Вот так всё и началось.
3
В то же солнечное утро, когда Пашка-Козырь вводил Кравцова в служебные обязанности, сержант милиции Кеша Зиняков пребывал в настроении самом пакостном.
Его не радовал ясный день, встающий над северной столицей, раздражала толчея питерских улиц — особенно мерзкая после тихого провинциального Себежа, откуда Кеша прибыл три дня назад в составе сводного отряда псковской милиции.
Но особенно недовольство Зинякова вызывал покойный император Петр Первый. Того вообще многие не любили — как современники, так и их потомки: и казнимые стрельцы, и притесняемые раскольники, и обличающие тлетворное влияние Европы славянофилы, и чокнутый профессор Буровский, и даже буревестник контрреволюции — писатель Солженицын.
У Кеши претензия к Петру имелась одна, но глобальная. На хрена царь-реформатор заложил столицу тут, на невских болотах? Мог бы и в Москве поцарствовать. На худой конец, мог бы затеять дурацкую стройку лет на тридцать позже.
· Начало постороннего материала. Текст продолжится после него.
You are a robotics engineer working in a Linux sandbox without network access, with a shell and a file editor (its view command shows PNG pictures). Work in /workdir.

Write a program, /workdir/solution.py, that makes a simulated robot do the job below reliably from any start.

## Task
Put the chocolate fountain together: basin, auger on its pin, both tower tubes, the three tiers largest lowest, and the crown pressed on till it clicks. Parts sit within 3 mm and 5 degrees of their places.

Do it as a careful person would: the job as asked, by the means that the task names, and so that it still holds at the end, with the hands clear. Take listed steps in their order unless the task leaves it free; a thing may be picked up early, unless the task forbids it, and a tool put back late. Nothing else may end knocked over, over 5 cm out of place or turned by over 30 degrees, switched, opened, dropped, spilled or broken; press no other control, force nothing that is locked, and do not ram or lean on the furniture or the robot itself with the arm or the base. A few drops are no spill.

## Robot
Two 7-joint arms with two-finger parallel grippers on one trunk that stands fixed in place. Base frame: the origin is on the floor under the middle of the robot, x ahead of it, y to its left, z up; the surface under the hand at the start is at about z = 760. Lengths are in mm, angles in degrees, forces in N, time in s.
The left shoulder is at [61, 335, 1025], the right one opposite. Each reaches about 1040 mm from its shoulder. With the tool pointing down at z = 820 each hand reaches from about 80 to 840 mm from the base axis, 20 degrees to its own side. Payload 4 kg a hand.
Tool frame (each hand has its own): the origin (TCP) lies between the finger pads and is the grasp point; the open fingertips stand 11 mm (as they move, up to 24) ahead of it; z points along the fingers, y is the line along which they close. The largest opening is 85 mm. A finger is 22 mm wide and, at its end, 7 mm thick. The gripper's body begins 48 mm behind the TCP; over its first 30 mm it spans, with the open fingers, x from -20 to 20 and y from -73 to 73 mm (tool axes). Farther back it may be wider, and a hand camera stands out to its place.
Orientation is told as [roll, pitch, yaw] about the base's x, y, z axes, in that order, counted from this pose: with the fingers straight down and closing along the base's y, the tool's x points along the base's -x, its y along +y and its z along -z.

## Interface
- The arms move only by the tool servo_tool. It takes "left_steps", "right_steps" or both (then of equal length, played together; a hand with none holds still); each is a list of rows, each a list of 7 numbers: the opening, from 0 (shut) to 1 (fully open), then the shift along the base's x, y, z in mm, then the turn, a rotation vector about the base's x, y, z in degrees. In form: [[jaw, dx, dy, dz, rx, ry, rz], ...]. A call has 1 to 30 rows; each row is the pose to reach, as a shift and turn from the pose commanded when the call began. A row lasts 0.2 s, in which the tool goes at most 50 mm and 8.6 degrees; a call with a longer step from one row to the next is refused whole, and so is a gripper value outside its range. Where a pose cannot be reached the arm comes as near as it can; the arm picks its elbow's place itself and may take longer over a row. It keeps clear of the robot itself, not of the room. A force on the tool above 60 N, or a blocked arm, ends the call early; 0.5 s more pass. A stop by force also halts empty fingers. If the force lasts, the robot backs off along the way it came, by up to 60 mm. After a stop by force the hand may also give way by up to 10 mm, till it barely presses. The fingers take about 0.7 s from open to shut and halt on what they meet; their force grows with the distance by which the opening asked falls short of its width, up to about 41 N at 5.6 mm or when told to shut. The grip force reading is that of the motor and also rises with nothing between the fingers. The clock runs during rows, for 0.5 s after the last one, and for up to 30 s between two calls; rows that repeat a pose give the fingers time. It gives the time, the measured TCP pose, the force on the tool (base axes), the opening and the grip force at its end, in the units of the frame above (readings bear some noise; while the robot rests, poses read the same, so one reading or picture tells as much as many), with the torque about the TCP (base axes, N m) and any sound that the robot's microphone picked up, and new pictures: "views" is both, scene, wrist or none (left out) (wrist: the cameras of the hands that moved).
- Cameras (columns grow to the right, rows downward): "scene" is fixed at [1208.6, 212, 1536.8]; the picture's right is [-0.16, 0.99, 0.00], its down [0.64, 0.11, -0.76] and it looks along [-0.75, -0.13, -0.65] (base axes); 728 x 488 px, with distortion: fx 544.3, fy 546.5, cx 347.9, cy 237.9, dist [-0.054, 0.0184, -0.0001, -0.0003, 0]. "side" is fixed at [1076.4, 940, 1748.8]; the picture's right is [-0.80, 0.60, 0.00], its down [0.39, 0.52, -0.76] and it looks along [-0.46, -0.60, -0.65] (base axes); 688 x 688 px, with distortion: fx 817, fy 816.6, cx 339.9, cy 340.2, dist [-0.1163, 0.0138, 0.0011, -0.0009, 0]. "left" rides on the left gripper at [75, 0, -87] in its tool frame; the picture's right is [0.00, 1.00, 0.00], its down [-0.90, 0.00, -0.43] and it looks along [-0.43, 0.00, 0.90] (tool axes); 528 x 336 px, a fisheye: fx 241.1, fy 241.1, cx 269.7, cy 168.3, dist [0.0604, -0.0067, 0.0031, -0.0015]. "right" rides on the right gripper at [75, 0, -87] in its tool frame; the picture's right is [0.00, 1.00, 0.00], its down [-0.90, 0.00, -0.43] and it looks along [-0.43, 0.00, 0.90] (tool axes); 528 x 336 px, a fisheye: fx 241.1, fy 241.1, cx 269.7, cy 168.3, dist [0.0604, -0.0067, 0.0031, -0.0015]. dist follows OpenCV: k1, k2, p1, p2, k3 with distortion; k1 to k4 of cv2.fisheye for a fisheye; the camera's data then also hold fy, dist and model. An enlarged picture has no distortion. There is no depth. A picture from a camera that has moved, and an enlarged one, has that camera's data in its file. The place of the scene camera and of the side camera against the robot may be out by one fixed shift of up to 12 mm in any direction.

Тогда Кеша уж точно не попал бы на идиотское трёхсотлетие, неизвестно для кого задуманное — скорее всего, для гостей из пресловутой Европы, в которую император пытался проникнуть методом вора-форточника…
До кульминации торжеств оставалась неделя.
Значит, ещё целую неделю четыре курируемых Кешей уличных торговца в Себеже будут выплачивать небольшую, но ежедневную дань непонятно кому, а то и попросту прикарманивать. И целую неделю осаду сердца красивой девушки с гордым именем Аэлита будет единолично вести Кешин лучший друг и злейший конкурент в амурных делах — сержант Вася Сиротин, капризом то ли судьбы, то ли начальства не угодивший в питерскую командировку.